Пока шли последние приготовления к спектаклю, капельмейстер извлекал из своего оркестра нестройные звуки; они сливались с громким говором зала. Но вот занавес пошел вверх, открывая сначала ноги, а затем и туловища чиновников и квартальных, почтительно замерших на авансцене пред грозным городничим — Вильчковским.
Пастухова уговорили взять роль Хлестакова, и он, робея, ждал своего выхода. Зарудный, прежде наотрез отказавшийся от участия в представлении комедии, теперь сам попросил роль почтмейстера — Ивана Кузьмича Шпекина. Вскоре после начала первого акта, когда на сцену явился почтмейстер, требуя объяснить, "какой чиновник едет", обнаружился умысел Зарудного, он и гримировкой и всей своей внешностью напоминал Диодора Хрисанфовича Трапезникова. Глуховатым голосом, опустив голову к дощатому настилу, словно отыскивая потерянную булавку или монету, Зарудный ответил на вопрос городничего:
"А что думаю? Война с турками будет".
Зал взорвался хохотом. Трапезников, дремавший в четвертом ряду, привстал и тревожно посмотрел на Зарудного, еще не постигая всей злости сатиры.
"Право, война с турками, — настаивал почтмейстер Зарудный. — Это все француз гадит".
Зрители ликовали, когда Зарудный бесстрастным голосом, поводя головой, точь-в-точь как Диодор Хрисанфович, и нравоучительно поднимая вверх указательный палец, стал распространяться насчет наслаждения, доставляемого чтением чужих писем.
Петр Илларионович Васильков сидел мрачный подле своей подвижной, смеющейся жены. Он вспомнил Петербург, Александринский театр, актера Сосницкого, бесшабашные кутежи после спектаклей, и неодолимое отвращение ко всему окружающему охватило его. В эту минуту судья ненавидел и тех, кто так часто в долгие зимние вечера сиживал гостем в его петропавловском доме: надутого, чопорного провинциала Ленчевского, дряблого, медлительного Седлецкого, всегда подтянутого Тироля, к которому заметно благоволила жена судьи, и даже неприметного, неслышного горного чиновника, состоящего при Завойко.
Петропавловский почтмейстер стоически переносил выпады Зарудного, а последний выход Ивана Кузьмича Шпекина с сенсационным разоблачением Хлестакова даже заставил его приосаниться, напомнив об исключительной важности и значении того дела, которое вверено его заботам.
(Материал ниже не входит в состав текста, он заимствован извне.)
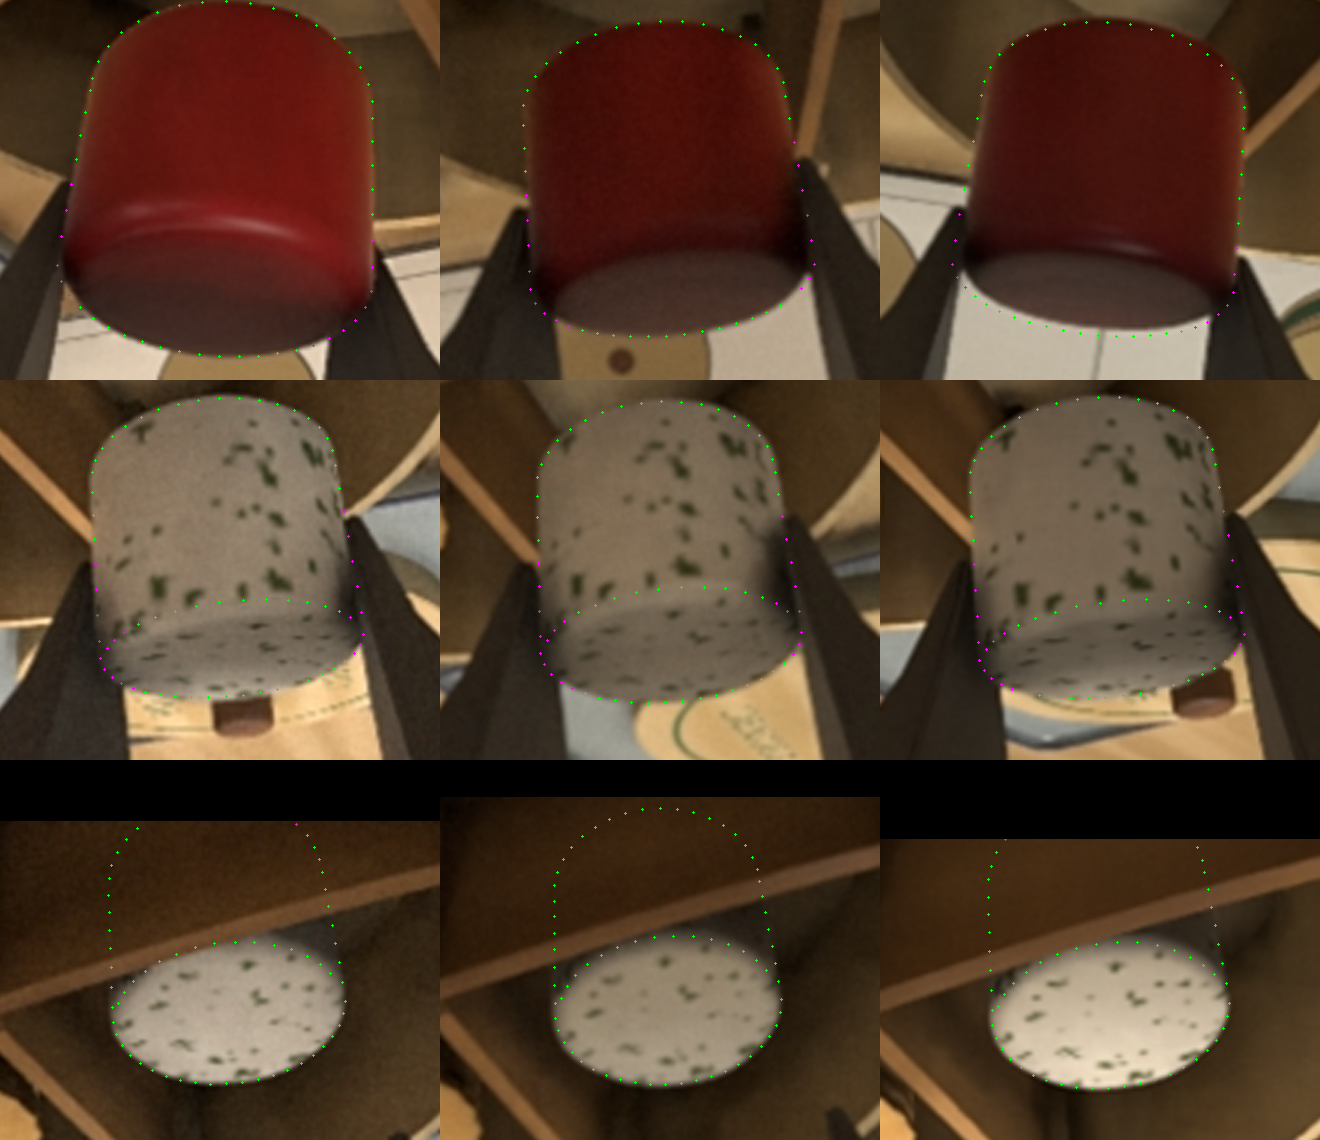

Внешне Пастухов как нельзя лучше подходил к роли Хлестакова. Невысокий, ловкий, юный, он, казалось, мог бы лихо сыграть заезжего враля, несущего в состоянии опьянения околесицу и чудовищную ложь. Но Пастухов был неопытен, и чистое сердце брало верх над артистическими усилиями. Третий и четвертый акты Пастухов провел совсем дурно.
После того как со сцены победоносно удалилась Облизина в роли высеченной унтер-офицерши и вниманием Хлестакова завладела Марья Антоновна, словно невзначай впорхнувшая в комнату, в спектакле случилось нечто непредвиденное и странное.
Пастухов и думать забыл о Хлестакове. В голове вертелись слова роли, за парусиной их произносил убедительный бас суфлера, но перед ним была не Марья Антоновна, а Настенька. С того дня, как они видались на хуторе Губарева, Пастухов несколько раз встречал Настеньку, но всегда в такой обстановке, которая мешала сердечной беседе. И оттого, что время шло, становилось все труднее объясниться; Пастухов замечал это и по себе и по Насте.
На репетициях многое говорилось холодно, механически. Теперь Пастухов стоял перед Настей, взволнованный вечером, собственной неудачей, и многие слова роли произносил не так, как полагалось бы Хлестакову.
— "Какой у вас прекрасный платочек!" — воскликнул Пастухов с неподдельным восторгом, а Настенька не тоном Марьи Антоновны, не лукаво-кокетливо, а грустно и серьезно ответила ему:
— "Вы насмешники, лишь бы только посмеяться над провинциальными".
Зрители, кажется, были рады такому серьезному повороту дела. Пастухов прильнул губами к плечу Настеньки, которая смотрела в нарисованное окно и наивно спрашивала у него:
— "Что это там как будто бы полетело? Сорока или какая другая птица?"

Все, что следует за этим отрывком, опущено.